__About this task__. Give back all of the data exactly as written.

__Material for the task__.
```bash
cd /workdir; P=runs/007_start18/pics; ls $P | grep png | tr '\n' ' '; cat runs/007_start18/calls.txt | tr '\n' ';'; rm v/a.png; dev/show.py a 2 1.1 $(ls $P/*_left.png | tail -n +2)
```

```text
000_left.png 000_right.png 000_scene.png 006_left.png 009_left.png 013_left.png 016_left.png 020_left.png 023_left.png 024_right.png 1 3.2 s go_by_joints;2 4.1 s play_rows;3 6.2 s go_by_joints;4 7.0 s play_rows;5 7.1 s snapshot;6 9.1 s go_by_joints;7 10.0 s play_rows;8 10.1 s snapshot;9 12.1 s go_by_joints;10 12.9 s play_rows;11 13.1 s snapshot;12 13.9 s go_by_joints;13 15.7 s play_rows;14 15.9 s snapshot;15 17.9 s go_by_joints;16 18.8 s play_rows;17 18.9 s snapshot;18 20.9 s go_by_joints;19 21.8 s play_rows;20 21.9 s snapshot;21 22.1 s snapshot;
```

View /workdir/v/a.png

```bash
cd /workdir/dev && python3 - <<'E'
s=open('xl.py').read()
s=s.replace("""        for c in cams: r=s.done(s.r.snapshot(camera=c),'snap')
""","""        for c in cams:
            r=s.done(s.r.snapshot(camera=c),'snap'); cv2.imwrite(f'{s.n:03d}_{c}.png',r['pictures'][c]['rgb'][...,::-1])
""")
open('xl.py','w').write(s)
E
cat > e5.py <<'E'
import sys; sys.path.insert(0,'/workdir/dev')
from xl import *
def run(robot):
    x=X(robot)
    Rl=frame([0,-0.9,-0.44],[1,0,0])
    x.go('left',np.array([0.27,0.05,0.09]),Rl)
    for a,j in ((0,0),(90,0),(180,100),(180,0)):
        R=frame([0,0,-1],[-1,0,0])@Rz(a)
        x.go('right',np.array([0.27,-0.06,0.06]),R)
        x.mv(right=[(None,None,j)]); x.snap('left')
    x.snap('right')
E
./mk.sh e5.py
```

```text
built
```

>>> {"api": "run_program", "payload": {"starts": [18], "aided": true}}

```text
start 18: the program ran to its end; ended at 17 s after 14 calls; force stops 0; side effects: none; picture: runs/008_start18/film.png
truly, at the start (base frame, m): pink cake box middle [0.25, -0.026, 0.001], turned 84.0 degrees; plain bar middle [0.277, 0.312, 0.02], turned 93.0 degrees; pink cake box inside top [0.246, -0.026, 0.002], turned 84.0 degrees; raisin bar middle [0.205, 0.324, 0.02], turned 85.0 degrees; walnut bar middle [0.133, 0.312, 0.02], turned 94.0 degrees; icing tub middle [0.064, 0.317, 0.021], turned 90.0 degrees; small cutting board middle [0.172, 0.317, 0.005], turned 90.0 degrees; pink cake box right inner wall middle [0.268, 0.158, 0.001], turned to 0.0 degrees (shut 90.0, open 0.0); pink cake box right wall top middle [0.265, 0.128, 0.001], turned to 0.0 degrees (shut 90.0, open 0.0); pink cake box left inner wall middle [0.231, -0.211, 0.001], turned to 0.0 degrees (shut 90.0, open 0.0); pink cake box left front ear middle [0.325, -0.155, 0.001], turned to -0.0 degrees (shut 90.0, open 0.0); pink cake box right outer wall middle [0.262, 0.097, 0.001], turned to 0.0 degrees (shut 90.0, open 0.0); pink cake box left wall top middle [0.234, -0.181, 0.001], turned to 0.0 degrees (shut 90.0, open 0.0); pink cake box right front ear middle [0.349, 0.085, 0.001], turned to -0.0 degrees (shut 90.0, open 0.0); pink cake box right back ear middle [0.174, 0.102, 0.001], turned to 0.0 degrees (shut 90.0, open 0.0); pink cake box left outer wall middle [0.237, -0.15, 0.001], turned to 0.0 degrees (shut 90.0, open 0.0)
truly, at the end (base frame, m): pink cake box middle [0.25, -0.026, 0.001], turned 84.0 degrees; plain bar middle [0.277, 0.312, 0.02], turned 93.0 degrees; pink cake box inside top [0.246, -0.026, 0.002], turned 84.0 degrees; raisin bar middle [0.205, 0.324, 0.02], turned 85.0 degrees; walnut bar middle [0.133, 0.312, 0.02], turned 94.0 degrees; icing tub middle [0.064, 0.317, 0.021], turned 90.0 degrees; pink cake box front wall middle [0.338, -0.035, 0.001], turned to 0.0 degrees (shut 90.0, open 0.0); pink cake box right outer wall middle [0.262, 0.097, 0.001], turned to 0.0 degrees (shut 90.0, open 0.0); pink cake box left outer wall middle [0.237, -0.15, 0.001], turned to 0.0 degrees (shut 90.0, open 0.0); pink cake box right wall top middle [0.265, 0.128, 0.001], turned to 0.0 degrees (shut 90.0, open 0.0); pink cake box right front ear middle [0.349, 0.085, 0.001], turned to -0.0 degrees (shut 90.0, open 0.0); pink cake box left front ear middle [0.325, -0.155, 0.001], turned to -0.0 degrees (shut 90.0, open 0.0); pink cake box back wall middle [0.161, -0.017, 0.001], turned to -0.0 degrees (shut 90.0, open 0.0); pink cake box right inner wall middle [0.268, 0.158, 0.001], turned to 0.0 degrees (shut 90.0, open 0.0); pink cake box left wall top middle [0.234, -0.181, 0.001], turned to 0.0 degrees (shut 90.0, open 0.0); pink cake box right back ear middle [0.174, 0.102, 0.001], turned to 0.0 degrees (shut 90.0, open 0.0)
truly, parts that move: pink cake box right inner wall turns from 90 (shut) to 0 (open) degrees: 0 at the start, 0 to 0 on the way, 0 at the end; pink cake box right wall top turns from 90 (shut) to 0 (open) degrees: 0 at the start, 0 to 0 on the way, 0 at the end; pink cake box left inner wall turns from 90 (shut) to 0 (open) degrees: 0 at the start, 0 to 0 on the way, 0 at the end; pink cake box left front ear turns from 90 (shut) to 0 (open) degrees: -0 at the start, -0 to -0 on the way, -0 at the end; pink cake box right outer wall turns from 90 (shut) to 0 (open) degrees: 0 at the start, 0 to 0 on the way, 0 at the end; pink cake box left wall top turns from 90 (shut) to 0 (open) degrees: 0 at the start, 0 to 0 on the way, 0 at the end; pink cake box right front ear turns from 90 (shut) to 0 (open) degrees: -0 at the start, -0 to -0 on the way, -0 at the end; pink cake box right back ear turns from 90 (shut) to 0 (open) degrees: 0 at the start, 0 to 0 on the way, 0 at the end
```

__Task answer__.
```bash
cd /workdir; P=runs/007_start18/pics; ls $P | grep png | tr '\n' ' '; cat runs/007_start18/calls.txt | tr '\n' ';'; rm v/a.png; dev/show.py a 2 1.1 $(ls $P/*_left.png | tail -n +2)
```

```text
000_left.png 000_right.png 000_scene.png 006_left.png 009_left.png 013_left.png 016_left.png 020_left.png 023_left.png 024_right.png 1 3.2 s go_by_joints;2 4.1 s play_rows;3 6.2 s go_by_joints;4 7.0 s play_rows;5 7.1 s snapshot;6 9.1 s go_by_joints;7 10.0 s play_rows;8 10.1 s snapshot;9 12.1 s go_by_joints;10 12.9 s play_rows;11 13.1 s snapshot;12 13.9 s go_by_joints;13 15.7 s play_rows;14 15.9 s snapshot;15 17.9 s go_by_joints;16 18.8 s play_rows;17 18.9 s snapshot;18 20.9 s go_by_joints;19 21.8 s play_rows;20 21.9 s snapshot;21 22.1 s snapshot;
```

View /workdir/v/a.png

```bash
cd /workdir/dev && python3 - <<'E'
s=open('xl.py').read()
s=s.replace("""        for c in cams: r=s.done(s.r.snapshot(camera=c),'snap')
""","""        for c in cams:
            r=s.done(s.r.snapshot(camera=c),'snap'); cv2.imwrite(f'{s.n:03d}_{c}.png',r['pictures'][c]['rgb'][...,::-1])
""")
open('xl.py','w').write(s)
E
cat > e5.py <<'E'
import sys; sys.path.insert(0,'/workdir/dev')
from xl import *
def run(robot):
    x=X(robot)
    Rl=frame([0,-0.9,-0.44],[1,0,0])
    x.go('left',np.array([0.27,0.05,0.09]),Rl)
    for a,j in ((0,0),(90,0),(180,100),(180,0)):
        R=frame([0,0,-1],[-1,0,0])@Rz(a)
        x.go('right',np.array([0.27,-0.06,0.06]),R)
        x.mv(right=[(None,None,j)]); x.snap('left')
    x.snap('right')
E
./mk.sh e5.py
```

```text
built
```

>>> {"api": "run_program", "payload": {"starts": [18], "aided": true}}

```text
start 18: the program ran to its end; ended at 17 s after 14 calls; force stops 0; side effects: none; picture: runs/008_start18/film.png
truly, at the start (base frame, m): pink cake box middle [0.25, -0.026, 0.001], turned 84.0 degrees; plain bar middle [0.277, 0.312, 0.02], turned 93.0 degrees; pink cake box inside top [0.246, -0.026, 0.002], turned 84.0 degrees; raisin bar middle [0.205, 0.324, 0.02], turned 85.0 degrees; walnut bar middle [0.133, 0.312, 0.02], turned 94.0 degrees; icing tub middle [0.064, 0.317, 0.021], turned 90.0 degrees; small cutting board middle [0.172, 0.317, 0.005], turned 90.0 degrees; pink cake box right inner wall middle [0.268, 0.158, 0.001], turned to 0.0 degrees (shut 90.0, open 0.0); pink cake box right wall top middle [0.265, 0.128, 0.001], turned to 0.0 degrees (shut 90.0, open 0.0); pink cake box left inner wall middle [0.231, -0.211, 0.001], turned to 0.0 degrees (shut 90.0, open 0.0); pink cake box left front ear middle [0.325, -0.155, 0.001], turned to -0.0 degrees (shut 90.0, open 0.0); pink cake box right outer wall middle [0.262, 0.097, 0.001], turned to 0.0 degrees (shut 90.0, open 0.0); pink cake box left wall top middle [0.234, -0.181, 0.001], turned to 0.0 degrees (shut 90.0, open 0.0); pink cake box right front ear middle [0.349, 0.085, 0.001], turned to -0.0 degrees (shut 90.0, open 0.0); pink cake box right back ear middle [0.174, 0.102, 0.001], turned to 0.0 degrees (shut 90.0, open 0.0); pink cake box left outer wall middle [0.237, -0.15, 0.001], turned to 0.0 degrees (shut 90.0, open 0.0)
truly, at the end (base frame, m): pink cake box middle [0.25, -0.026, 0.001], turned 84.0 degrees; plain bar middle [0.277, 0.312, 0.02], turned 93.0 degrees; pink cake box inside top [0.246, -0.026, 0.002], turned 84.0 degrees; raisin bar middle [0.205, 0.324, 0.02], turned 85.0 degrees; walnut bar middle [0.133, 0.312, 0.02], turned 94.0 degrees; icing tub middle [0.064, 0.317, 0.021], turned 90.0 degrees; pink cake box front wall middle [0.338, -0.035, 0.001], turned to 0.0 degrees (shut 90.0, open 0.0); pink cake box right outer wall middle [0.262, 0.097, 0.001], turned to 0.0 degrees (shut 90.0, open 0.0); pink cake box left outer wall middle [0.237, -0.15, 0.001], turned to 0.0 degrees (shut 90.0, open 0.0); pink cake box right wall top middle [0.265, 0.128, 0.001], turned to 0.0 degrees (shut 90.0, open 0.0); pink cake box right front ear middle [0.349, 0.085, 0.001], turned to -0.0 degrees (shut 90.0, open 0.0); pink cake box left front ear middle [0.325, -0.155, 0.001], turned to -0.0 degrees (shut 90.0, open 0.0); pink cake box back wall middle [0.161, -0.017, 0.001], turned to -0.0 degrees (shut 90.0, open 0.0); pink cake box right inner wall middle [0.268, 0.158, 0.001], turned to 0.0 degrees (shut 90.0, open 0.0); pink cake box left wall top middle [0.234, -0.181, 0.001], turned to 0.0 degrees (shut 90.0, open 0.0); pink cake box right back ear middle [0.174, 0.102, 0.001], turned to 0.0 degrees (shut 90.0, open 0.0)
truly, parts that move: pink cake box right inner wall turns from 90 (shut) to 0 (open) degrees: 0 at the start, 0 to 0 on the way, 0 at the end; pink cake box right wall top turns from 90 (shut) to 0 (open) degrees: 0 at the start, 0 to 0 on the way, 0 at the end; pink cake box left inner wall turns from 90 (shut) to 0 (open) degrees: 0 at the start, 0 to 0 on the way, 0 at the end; pink cake box left front ear turns from 90 (shut) to 0 (open) degrees: -0 at the start, -0 to -0 on the way, -0 at the end; pink cake box right outer wall turns from 90 (shut) to 0 (open) degrees: 0 at the start, 0 to 0 on the way, 0 at the end; pink cake box left wall top turns from 90 (shut) to 0 (open) degrees: 0 at the start, 0 to 0 on the way, 0 at the end; pink cake box right front ear turns from 90 (shut) to 0 (open) degrees: -0 at the start, -0 to -0 on the way, -0 at the end; pink cake box right back ear turns from 90 (shut) to 0 (open) degrees: 0 at the start, 0 to 0 on the way, 0 at the end
```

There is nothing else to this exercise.